Am I my brother's keeper?


Then the LORD said to Cain, "Where is Able, your brother?"  He said, "I do not know; am I my brother's keeper?"  And the LORD said, "What have you done!  The voice of your brother's blood is crying to me from the ground.  And now you are cursed from the ground, which has opened its mouth to receive your brother's blood from your hand."  Genesis 4:9-11

TODAY'S Old Testament reading teaches us many lessons, but the most important thing we should remember is that all Scripture is about Christ!

Our Lord is Enoch who walked with God and was assumed into heaven.  He is Isaac, who was tethered to the wooden altar of sacrifice.  He is Melchizedek, Elijah, and today we find that He is also Abel whose blood cries out to God, not for vengeance in this case, but as the hymn says, "for our pardon cries."

Yes, we should consider the moral lessons that the account of Cain and Abel teaches, but from there we must go on to grasp what the Spirit wants us to understand from the event, namely that there is one who is Greater than Abel, who was also killed by his brothers, but that His blood purifies us from every sin.

Yes, all Scripture is about Christ.  The historical events of His life, death and resurrection are all true, all important, and everyone who professes the Christian religion must read, mark, learn, and inwardly digest them.  He must be familiar, too, with the Lord's miracles by which He began the process of repairing what sin destroyed, and with His ethical teachings, but we should not just know them; we should believe them and work to conform our lives to them so that the full sanctification that will be ours in heaven should begin in us here and now.

Today's reading from Genesis is one such  lesson.  It teaches us to avoid the sins of Cain who was jealous of his brother Abel.  It was not that Cain's offering was inferior to Abel's, but rather that Abel had faith and Cain did not.  Abel humbled himself before God like the tax collector in today's gospel, but Cain came to do business with God, like the pharisee of the parable did.  Of the two, Abel went home justified, but Cain did not.
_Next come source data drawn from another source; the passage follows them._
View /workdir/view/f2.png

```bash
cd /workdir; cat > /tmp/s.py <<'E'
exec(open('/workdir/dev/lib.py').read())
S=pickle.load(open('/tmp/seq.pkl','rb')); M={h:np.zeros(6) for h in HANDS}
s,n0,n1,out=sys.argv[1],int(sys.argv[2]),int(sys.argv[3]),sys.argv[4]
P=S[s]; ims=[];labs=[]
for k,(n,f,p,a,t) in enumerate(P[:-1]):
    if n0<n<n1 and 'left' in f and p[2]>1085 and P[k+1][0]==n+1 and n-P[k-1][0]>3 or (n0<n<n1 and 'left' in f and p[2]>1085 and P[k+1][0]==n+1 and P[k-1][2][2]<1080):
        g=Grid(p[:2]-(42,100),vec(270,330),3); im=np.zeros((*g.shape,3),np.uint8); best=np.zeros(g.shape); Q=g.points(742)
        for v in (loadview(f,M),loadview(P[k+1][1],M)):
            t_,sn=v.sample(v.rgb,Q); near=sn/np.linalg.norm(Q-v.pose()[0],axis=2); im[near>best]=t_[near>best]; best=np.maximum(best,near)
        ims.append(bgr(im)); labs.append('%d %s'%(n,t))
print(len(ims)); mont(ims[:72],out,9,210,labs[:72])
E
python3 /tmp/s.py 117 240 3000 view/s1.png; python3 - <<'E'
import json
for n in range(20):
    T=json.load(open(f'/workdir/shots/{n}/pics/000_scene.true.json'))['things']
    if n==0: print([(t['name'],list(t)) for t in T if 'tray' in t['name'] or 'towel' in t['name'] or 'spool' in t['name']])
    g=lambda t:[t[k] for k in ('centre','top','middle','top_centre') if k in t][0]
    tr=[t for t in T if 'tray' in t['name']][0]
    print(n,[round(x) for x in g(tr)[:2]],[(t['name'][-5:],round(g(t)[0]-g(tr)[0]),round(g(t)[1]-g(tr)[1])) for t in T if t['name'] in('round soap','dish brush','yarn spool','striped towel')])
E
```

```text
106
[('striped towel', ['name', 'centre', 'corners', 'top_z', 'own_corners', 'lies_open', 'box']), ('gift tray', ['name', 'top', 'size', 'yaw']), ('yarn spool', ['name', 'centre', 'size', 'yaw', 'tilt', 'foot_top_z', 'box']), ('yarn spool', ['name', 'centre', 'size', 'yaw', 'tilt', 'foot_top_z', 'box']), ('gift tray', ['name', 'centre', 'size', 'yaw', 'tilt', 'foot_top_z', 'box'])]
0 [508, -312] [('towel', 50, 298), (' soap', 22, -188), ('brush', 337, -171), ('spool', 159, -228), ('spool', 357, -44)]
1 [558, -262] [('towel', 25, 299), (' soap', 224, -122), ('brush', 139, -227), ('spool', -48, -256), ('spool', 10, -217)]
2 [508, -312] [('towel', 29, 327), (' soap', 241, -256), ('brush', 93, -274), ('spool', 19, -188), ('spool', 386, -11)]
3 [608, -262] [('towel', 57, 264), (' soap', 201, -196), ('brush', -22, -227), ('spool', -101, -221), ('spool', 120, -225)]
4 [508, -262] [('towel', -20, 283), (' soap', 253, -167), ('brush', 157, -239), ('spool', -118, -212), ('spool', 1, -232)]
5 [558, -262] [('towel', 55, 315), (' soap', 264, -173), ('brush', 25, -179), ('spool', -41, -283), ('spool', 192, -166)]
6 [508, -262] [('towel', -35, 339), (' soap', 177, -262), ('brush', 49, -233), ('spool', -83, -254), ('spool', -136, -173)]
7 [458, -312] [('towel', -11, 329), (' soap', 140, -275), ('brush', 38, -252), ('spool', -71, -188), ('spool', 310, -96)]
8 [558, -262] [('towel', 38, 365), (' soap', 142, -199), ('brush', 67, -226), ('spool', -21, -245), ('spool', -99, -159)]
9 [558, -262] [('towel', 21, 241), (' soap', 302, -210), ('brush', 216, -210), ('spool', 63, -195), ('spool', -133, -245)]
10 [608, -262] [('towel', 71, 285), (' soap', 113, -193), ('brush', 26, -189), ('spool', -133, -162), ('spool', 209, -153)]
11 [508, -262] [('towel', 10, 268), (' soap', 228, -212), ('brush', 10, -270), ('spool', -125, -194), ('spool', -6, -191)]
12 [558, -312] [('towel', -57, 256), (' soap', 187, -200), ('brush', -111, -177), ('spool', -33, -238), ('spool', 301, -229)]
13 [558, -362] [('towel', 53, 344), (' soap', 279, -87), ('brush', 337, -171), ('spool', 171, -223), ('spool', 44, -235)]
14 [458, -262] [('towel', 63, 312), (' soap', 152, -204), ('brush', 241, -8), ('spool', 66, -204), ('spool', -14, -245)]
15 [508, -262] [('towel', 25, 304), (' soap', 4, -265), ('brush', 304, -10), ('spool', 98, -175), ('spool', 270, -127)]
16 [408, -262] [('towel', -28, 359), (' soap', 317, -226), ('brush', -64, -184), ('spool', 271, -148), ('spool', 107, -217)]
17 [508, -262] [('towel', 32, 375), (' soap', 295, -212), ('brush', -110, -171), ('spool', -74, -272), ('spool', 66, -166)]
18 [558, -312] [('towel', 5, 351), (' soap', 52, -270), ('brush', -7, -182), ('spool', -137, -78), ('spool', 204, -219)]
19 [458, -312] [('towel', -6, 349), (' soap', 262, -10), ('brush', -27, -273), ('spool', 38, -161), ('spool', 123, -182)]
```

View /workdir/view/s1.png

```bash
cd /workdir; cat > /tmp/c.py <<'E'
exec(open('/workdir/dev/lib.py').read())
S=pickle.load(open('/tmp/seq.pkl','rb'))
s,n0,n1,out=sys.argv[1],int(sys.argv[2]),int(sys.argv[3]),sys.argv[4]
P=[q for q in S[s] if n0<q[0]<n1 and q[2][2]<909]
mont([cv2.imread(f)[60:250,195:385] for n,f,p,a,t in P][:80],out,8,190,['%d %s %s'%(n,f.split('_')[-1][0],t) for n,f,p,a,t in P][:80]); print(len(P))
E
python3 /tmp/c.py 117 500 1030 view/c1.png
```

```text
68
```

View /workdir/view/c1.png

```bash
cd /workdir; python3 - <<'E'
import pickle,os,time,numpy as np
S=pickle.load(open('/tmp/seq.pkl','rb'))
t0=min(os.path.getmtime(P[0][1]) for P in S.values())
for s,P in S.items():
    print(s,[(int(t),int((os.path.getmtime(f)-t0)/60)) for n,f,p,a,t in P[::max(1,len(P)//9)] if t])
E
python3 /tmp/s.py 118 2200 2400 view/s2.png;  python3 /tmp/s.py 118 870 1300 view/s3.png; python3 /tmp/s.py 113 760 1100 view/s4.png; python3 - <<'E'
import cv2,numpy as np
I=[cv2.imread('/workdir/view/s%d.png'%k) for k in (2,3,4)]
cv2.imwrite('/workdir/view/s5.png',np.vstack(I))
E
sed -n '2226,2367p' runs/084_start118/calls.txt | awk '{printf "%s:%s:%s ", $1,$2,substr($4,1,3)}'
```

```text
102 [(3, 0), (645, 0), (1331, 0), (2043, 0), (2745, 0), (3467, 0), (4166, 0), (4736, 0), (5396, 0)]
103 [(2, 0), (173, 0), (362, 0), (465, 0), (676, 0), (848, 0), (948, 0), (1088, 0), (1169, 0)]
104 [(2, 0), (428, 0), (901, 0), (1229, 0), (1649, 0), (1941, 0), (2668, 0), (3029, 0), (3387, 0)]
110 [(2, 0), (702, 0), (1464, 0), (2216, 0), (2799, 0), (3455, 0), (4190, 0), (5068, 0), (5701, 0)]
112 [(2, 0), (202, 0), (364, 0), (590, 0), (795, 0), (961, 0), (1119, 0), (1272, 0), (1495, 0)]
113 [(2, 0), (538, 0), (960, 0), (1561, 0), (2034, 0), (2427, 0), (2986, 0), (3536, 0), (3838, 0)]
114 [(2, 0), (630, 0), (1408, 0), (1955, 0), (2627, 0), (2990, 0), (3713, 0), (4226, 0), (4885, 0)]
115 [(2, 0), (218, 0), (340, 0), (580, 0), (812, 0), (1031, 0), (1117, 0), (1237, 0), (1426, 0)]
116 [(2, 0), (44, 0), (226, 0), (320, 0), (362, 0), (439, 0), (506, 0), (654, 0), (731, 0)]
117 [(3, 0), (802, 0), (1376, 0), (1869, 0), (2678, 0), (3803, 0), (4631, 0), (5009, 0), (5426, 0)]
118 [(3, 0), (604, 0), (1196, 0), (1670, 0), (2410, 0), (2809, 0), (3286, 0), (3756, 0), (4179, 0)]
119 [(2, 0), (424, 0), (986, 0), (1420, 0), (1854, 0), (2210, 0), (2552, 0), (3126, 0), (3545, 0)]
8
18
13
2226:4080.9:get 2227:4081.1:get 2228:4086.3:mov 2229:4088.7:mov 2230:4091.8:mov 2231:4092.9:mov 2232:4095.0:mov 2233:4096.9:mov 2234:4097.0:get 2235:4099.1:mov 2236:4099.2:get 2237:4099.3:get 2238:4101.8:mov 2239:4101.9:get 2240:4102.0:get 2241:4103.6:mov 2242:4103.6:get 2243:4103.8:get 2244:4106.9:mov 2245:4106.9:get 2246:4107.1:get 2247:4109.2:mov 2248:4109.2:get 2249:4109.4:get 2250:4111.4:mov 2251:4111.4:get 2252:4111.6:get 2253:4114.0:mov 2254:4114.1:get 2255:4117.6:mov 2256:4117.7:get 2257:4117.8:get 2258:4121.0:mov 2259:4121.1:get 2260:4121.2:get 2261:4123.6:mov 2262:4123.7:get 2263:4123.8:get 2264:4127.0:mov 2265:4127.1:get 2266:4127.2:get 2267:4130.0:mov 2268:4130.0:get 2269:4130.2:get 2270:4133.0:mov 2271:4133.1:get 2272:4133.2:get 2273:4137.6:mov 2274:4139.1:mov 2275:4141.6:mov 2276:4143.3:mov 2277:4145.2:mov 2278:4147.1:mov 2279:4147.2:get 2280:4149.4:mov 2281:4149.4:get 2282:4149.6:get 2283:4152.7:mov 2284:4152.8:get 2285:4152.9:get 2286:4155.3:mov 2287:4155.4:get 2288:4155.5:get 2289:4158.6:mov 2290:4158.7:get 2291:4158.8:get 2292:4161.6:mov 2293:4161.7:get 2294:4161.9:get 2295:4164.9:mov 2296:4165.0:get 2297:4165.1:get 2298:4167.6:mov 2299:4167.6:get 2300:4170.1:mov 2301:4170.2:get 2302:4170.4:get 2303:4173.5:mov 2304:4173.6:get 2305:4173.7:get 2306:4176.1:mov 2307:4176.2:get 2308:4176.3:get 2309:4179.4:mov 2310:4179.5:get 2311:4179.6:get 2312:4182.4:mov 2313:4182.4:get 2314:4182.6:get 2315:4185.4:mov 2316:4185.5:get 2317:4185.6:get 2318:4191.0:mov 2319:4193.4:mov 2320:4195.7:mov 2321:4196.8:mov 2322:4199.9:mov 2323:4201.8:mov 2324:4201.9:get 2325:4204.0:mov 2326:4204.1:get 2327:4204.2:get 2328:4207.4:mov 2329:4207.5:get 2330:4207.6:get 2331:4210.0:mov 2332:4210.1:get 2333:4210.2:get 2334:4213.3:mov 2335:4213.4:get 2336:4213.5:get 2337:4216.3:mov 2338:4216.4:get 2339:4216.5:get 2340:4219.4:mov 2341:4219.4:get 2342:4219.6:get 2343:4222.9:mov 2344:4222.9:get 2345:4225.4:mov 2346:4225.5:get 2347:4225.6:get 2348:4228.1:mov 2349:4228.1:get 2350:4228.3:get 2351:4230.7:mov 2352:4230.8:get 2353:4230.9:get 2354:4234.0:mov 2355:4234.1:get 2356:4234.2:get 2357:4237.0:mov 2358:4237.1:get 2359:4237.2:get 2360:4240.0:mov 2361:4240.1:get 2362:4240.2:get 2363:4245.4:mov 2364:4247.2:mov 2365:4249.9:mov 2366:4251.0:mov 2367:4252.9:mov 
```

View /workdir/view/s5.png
Jealousy is a strange and twisted kind of sin.  It is like drinking poison and expecting the other person to die. Under its deadly influence, Cain's brotherly love ran cold and his ability to reason was silenced.  He enticed his own brother with sweet words out to the open field, far away from prying eyes, and there he killed him in cold blood.  Because Abel is a type of Christ, we might imagine that Cain killed him with a knife, so that his blood would be soaked into the ground, as Scripture notes, but that is not the end of the story.  If it were, then we would gain nothing more from the Bible than advice for intelligent living; the stuff of mega-church how-to pep talks, but we don't need scripture for that.  We can learn that from the world's moral philosophers.  No, that is not the end of the story, but only the beginning, because when the LORD said, "The voice of your brother's blood is crying to me from the ground," it was nothing less than a full blown prophecy of the blood of Jesus that purifies the world from its sin.

It is a biblical axiom that: without the shedding of blood there is no forgiveness of sin.  Much blood was spilled by our Lord in His passion, but when we talk about the shed blood of Christ, the first verse that should come to our minds is John 19:34 where evangelist reports, "But one of the soldiers pierced His side with a spear, and at once there came out blood and water."

As Abel was killed by his brother, so Christ was killed by His brothers.  As Abel's blood was soaked up by the ground and cried out for vengeance -- the blood from our Lord's side also found its way into the ground where it quenched earth's desperate thirst for righteousness and provided redemption for all, redemption for you:  redemption that is attained by faith in the blood of God's own Son, poured out on Calvary's cross, and fed to us from the "the cup of blessing which we bless" on the Lord's Day.  Thus the church sings, "Abel's blood for vengeance pleadeth to the skies, but the blood of Jesus for our pardon cries."

Finally, St. Paul reminds us in today's epistle lesson that salvation comes to us by grace through faith and not by any works that we ourselves accomplish.  Both grace and faith are gifts from God.  Grace is a disposition in the heart of God to be merciful to us in Christ, to give His only Son to shed His blood in substitution for our own.  Faith is the aptitude, upon hearing this message, to trust it, to know that it is true for you, and that by it your sins are pardoned and your redemption sure.

St. Paul further informs us in today's epistle that faith is not an idle past time, but instead that it is always busy doing the good works that God long ago prepared for His good creation to do.  In particular that we should be rid of jealousy and bitterness and replace it with kindness and with brotherly love; also that God most certainly intends for us to be our brother's keeper, not in a smothering way, not by running people's lives or by living their lives for them.  That seems to be the national sport these days and it is cruel, not kind.  Rather we should keep this adage in the wholesome ways dictated by love and guided by the Lord's golden rule:  Do unto others what you would have them do unto you.

To do these things is to put your faith into practice and to show gratitude to the Brother who loves you, redeems you and who will never harm you.  Jesus, the Brother who keeps you safe.  Amen.